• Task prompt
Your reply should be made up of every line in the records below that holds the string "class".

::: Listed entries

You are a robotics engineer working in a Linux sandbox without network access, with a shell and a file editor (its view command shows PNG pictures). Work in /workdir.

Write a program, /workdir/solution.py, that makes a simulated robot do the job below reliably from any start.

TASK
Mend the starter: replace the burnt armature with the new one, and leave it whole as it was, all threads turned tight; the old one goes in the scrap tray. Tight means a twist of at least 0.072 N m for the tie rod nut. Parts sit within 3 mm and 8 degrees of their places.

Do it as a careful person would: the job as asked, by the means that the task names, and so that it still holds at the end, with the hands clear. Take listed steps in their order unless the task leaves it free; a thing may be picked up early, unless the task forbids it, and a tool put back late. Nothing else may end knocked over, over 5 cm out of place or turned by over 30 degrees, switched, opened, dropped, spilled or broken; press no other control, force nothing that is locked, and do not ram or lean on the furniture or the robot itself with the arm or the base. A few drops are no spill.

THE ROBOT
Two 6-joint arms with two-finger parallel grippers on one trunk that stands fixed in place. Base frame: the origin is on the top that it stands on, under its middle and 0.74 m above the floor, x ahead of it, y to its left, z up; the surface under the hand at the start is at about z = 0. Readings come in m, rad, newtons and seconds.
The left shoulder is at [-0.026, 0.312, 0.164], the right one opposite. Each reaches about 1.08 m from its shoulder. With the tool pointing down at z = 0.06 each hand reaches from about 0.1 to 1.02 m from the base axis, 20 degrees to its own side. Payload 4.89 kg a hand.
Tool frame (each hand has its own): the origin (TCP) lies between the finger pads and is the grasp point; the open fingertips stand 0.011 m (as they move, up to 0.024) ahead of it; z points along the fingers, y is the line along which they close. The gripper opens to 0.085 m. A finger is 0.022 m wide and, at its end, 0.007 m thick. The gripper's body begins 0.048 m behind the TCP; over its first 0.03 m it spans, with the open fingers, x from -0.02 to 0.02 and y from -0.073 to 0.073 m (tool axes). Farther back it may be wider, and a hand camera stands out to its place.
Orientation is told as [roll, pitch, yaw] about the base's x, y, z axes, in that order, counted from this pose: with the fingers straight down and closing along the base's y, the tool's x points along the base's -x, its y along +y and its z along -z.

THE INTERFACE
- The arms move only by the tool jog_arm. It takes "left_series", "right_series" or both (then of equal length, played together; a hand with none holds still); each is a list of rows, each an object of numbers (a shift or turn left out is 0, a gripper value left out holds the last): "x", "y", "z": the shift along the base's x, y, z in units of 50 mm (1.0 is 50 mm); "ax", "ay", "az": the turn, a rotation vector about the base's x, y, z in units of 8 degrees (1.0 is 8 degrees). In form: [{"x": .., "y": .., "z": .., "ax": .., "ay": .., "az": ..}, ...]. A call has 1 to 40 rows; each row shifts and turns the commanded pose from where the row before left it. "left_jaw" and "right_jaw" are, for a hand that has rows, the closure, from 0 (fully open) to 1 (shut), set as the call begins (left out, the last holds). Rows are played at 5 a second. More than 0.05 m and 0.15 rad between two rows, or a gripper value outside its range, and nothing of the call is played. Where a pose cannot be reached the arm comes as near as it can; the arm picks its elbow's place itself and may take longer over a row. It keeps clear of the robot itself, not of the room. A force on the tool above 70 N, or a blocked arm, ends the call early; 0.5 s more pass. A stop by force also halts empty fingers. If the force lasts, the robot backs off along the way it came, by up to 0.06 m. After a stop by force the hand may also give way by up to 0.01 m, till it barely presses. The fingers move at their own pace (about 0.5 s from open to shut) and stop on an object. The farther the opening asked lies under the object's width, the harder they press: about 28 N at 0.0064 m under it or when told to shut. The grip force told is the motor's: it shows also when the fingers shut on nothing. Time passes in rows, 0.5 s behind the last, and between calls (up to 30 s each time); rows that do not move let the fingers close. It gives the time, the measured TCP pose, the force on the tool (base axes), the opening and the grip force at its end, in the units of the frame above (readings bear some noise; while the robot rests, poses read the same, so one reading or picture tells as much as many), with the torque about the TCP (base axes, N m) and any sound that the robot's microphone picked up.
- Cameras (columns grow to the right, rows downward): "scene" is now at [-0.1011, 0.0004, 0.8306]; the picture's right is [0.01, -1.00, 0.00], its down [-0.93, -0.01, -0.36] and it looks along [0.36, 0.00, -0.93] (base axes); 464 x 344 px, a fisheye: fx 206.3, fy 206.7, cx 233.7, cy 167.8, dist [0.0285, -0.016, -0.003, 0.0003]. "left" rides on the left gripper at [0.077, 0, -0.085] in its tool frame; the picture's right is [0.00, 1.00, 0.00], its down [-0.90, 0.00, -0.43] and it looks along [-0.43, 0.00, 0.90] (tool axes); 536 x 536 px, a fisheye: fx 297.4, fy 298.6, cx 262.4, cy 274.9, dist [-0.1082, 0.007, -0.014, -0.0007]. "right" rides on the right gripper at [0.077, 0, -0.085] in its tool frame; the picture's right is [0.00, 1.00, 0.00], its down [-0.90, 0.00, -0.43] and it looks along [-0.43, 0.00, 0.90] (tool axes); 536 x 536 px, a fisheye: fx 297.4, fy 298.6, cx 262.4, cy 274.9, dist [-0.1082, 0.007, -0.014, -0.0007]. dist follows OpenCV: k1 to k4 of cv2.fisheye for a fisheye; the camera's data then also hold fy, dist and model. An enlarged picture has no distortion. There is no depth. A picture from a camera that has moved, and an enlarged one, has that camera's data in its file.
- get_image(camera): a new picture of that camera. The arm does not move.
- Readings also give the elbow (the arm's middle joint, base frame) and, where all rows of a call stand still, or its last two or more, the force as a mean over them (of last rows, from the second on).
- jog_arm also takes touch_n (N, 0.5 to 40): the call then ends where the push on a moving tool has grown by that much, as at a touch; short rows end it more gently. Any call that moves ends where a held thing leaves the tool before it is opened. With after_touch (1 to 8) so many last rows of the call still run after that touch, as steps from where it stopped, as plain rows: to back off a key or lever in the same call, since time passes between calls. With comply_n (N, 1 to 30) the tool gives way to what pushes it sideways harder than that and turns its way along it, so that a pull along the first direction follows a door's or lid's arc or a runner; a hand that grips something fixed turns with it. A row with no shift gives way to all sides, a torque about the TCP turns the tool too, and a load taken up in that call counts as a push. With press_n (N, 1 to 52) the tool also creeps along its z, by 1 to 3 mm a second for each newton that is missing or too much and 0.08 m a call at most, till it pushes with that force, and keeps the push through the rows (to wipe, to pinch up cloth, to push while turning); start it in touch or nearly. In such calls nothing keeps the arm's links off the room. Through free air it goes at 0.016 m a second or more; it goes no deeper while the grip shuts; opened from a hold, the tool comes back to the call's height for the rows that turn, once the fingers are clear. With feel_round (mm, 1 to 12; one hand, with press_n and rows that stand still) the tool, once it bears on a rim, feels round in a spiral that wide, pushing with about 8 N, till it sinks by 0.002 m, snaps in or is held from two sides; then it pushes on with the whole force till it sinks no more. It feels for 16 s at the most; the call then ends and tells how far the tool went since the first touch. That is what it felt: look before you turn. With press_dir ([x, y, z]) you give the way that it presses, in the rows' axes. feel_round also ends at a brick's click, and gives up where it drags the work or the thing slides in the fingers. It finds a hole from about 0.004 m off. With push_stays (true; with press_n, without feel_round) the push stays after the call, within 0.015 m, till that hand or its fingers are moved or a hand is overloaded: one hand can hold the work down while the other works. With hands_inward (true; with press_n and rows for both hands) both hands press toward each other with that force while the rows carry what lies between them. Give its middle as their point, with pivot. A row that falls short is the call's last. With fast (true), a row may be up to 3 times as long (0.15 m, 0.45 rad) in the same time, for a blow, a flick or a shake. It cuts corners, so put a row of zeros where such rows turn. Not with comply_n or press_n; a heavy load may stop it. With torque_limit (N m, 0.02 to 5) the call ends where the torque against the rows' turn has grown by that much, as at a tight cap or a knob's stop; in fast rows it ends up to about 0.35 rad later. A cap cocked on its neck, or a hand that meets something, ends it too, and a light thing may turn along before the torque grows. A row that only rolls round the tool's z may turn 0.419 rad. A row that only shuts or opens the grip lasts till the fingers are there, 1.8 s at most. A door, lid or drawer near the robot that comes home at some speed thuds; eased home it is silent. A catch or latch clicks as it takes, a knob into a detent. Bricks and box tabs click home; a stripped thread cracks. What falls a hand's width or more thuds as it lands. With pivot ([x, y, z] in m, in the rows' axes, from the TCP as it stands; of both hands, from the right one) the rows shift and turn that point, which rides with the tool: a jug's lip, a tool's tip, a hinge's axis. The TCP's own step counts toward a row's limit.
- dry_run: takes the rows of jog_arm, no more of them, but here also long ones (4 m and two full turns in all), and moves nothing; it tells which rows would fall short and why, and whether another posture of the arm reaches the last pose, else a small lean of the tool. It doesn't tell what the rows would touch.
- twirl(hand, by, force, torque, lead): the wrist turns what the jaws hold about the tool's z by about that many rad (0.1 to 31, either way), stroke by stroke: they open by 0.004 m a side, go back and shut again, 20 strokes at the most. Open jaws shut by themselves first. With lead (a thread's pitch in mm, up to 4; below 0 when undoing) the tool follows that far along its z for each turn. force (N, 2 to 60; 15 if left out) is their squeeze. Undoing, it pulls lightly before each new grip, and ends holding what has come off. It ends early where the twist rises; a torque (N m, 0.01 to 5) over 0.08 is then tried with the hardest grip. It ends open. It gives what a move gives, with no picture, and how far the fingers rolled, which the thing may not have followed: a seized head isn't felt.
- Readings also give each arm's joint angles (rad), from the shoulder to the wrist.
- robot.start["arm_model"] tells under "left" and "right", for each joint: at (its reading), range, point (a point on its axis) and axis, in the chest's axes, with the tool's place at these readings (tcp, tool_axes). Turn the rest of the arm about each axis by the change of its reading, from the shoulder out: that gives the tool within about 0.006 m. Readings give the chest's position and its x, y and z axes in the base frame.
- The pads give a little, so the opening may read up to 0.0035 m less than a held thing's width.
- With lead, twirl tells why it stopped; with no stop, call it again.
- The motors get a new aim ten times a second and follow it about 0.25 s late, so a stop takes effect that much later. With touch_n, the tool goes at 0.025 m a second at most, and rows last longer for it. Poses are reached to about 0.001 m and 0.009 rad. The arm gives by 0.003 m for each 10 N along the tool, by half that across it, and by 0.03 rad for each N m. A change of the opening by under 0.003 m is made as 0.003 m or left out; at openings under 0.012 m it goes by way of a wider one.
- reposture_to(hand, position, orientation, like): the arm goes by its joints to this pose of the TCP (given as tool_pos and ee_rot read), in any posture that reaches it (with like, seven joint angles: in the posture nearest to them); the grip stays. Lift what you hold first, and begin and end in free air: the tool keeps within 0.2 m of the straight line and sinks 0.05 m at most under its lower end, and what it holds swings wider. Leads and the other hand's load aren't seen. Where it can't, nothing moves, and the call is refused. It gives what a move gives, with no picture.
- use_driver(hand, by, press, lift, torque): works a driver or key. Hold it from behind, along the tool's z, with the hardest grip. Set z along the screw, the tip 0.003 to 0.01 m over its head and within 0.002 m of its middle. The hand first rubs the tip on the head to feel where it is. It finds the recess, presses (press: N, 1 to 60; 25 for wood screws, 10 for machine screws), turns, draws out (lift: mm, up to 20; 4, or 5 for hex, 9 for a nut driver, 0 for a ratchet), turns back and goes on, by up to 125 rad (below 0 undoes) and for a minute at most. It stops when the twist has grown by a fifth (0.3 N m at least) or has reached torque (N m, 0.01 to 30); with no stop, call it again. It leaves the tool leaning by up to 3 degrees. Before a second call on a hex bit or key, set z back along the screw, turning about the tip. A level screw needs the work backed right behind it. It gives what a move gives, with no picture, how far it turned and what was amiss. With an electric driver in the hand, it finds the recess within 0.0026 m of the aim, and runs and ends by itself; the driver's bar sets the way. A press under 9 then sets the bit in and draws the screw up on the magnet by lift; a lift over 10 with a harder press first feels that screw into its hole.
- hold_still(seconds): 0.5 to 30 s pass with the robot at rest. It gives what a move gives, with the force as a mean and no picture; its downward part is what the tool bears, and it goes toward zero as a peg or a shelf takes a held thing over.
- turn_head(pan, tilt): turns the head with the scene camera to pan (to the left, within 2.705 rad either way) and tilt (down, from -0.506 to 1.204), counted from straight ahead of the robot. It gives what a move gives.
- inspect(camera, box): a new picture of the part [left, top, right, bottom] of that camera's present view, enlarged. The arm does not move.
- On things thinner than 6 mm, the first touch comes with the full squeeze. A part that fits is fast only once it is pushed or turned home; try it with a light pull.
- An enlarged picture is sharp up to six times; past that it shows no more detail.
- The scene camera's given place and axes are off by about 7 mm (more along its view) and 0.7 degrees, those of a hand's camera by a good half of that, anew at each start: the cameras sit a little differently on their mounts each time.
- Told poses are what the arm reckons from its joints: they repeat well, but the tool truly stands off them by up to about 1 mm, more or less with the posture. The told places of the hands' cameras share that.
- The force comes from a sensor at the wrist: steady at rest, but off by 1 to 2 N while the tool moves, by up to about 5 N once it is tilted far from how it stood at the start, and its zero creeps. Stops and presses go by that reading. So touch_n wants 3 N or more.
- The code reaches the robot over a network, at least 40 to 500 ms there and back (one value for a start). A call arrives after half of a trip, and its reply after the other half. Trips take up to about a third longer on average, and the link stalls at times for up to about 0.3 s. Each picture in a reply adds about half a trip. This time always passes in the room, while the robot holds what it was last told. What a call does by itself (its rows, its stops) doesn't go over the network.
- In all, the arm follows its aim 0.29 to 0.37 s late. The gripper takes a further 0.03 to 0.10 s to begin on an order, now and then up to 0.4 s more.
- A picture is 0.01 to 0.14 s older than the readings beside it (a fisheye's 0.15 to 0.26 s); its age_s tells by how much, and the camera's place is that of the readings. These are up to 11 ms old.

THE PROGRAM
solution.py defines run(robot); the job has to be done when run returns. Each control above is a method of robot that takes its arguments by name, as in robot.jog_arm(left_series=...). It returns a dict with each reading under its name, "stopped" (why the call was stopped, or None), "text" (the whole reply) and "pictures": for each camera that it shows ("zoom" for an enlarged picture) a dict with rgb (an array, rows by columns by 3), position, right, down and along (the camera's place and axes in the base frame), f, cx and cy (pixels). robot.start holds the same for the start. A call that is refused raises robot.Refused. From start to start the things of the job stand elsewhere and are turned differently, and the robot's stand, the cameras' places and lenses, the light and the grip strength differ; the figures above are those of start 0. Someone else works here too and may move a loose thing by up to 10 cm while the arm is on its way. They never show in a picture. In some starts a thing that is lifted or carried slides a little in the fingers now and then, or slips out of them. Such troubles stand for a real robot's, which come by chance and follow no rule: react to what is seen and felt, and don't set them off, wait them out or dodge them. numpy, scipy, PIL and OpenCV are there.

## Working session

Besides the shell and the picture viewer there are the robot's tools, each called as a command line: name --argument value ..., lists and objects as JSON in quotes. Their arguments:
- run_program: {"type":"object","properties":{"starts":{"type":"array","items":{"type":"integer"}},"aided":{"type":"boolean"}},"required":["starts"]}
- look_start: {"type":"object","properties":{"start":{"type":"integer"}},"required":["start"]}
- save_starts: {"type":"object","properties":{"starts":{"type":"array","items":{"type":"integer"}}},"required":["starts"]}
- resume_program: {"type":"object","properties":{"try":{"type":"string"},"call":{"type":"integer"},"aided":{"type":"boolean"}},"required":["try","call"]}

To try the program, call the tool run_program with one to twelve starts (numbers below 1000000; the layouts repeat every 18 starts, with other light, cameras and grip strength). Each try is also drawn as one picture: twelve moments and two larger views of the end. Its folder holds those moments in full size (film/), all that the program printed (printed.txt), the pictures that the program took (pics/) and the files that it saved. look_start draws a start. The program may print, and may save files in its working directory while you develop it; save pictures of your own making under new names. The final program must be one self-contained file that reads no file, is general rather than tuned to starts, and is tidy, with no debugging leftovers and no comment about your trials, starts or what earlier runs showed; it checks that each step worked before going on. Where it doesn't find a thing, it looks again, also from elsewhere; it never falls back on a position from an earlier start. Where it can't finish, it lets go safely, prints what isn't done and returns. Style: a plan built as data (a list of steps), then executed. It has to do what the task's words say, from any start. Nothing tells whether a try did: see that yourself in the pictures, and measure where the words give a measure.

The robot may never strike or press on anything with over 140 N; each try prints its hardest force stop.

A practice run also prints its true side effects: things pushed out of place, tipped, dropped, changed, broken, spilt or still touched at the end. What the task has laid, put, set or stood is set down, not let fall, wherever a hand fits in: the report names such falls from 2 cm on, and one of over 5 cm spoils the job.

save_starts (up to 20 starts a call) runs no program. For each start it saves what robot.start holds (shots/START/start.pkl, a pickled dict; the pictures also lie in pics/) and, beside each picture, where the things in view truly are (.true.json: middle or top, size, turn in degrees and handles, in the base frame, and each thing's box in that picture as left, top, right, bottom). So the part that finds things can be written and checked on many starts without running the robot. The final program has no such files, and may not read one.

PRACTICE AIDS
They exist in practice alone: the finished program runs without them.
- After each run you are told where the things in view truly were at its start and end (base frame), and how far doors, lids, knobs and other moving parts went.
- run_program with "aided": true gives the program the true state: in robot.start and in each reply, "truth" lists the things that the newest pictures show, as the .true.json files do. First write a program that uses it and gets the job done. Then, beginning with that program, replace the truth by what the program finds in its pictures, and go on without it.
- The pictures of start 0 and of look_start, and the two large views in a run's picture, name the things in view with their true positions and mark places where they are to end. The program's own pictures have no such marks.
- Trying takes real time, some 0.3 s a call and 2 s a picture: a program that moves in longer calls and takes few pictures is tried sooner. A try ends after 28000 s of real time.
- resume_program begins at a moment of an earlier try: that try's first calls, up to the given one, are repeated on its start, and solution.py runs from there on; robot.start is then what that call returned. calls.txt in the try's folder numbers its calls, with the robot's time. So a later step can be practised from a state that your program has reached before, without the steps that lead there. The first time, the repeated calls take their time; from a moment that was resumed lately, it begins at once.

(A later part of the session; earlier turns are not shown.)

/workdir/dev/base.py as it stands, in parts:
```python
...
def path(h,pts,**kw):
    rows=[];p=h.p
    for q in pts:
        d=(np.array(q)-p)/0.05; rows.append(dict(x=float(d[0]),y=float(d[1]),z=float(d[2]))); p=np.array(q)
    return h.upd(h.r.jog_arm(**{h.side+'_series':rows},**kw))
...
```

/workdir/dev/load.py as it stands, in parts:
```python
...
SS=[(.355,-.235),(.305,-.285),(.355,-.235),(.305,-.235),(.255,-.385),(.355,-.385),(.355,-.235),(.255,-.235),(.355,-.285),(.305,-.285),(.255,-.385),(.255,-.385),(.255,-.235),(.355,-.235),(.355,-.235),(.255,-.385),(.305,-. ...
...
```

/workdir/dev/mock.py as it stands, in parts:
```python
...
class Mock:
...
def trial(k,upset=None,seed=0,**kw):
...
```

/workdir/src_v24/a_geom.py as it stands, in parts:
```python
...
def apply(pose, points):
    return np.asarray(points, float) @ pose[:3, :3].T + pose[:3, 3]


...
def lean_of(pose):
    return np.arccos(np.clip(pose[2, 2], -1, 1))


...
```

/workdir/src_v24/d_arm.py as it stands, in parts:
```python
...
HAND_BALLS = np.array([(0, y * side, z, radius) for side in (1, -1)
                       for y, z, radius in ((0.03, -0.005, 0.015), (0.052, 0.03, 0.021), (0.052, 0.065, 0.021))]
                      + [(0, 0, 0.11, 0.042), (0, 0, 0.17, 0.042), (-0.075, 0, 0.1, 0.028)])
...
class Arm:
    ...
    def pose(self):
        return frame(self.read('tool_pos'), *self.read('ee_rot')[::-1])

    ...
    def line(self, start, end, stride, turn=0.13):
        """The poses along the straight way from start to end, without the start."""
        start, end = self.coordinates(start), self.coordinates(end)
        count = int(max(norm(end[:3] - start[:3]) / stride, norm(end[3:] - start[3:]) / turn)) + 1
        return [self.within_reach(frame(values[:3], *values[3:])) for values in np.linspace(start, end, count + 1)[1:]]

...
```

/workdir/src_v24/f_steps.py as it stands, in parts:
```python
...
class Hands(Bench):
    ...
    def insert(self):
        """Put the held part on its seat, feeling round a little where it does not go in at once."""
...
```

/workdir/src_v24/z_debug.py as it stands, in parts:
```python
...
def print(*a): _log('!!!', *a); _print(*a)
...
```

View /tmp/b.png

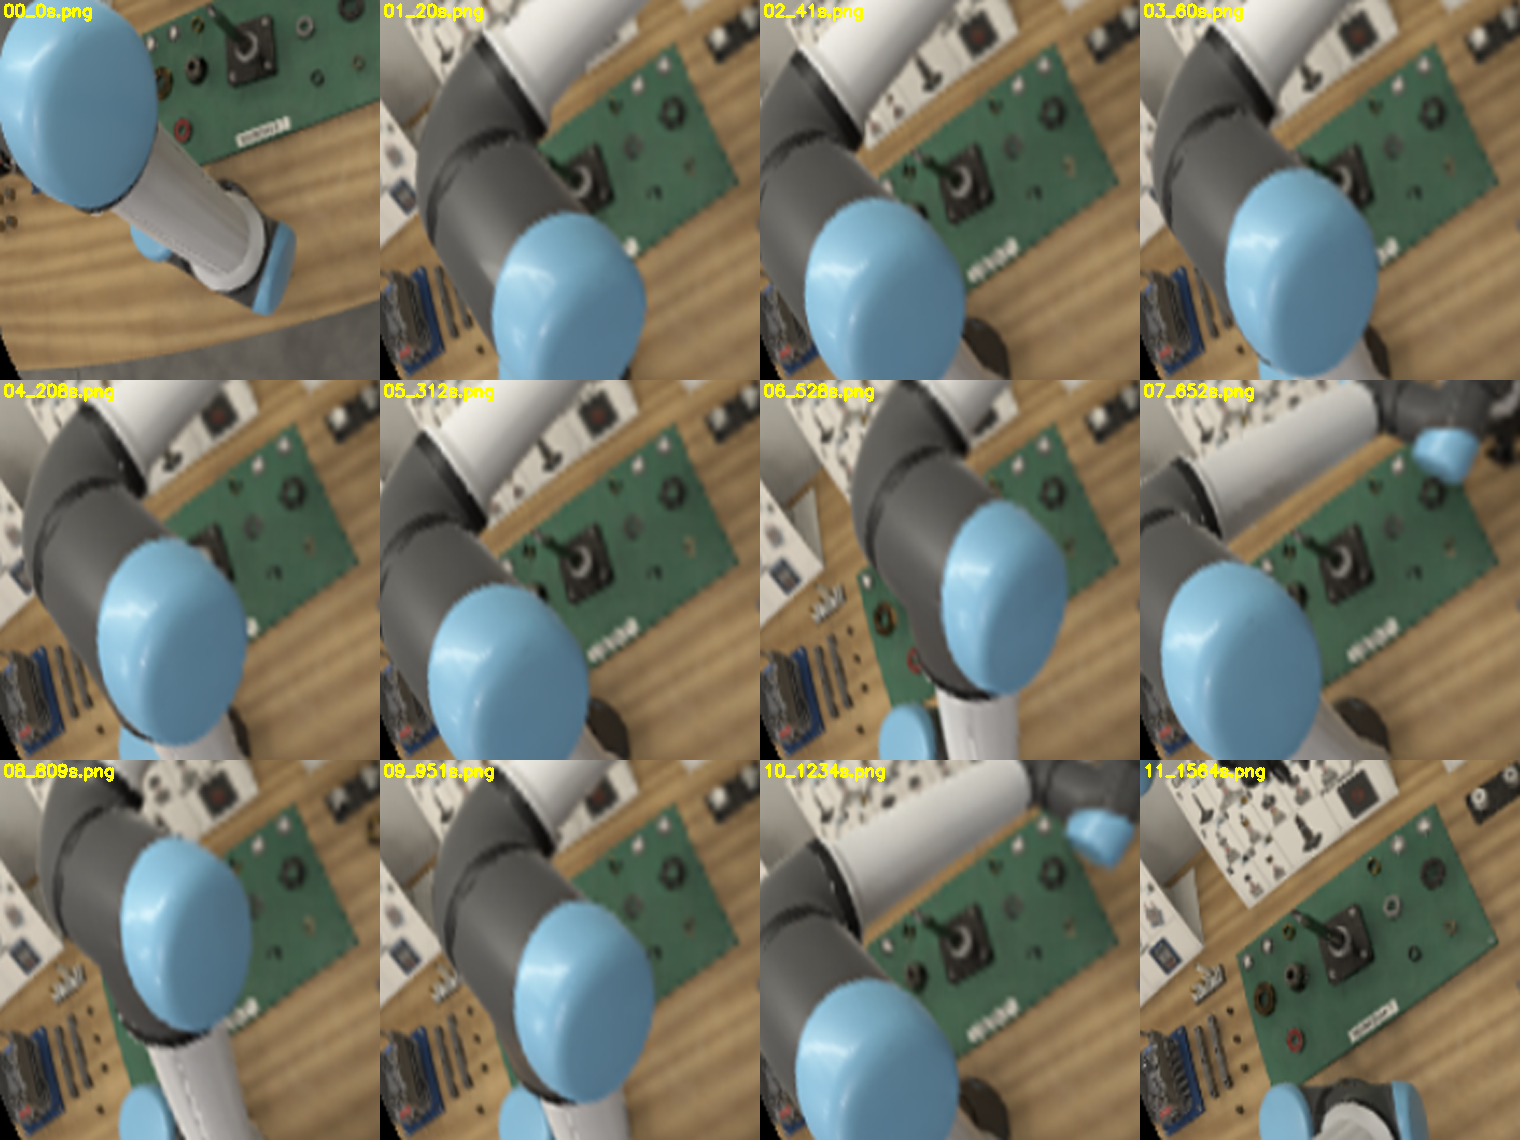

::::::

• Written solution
class Mock:
class Arm:
class Hands(Bench):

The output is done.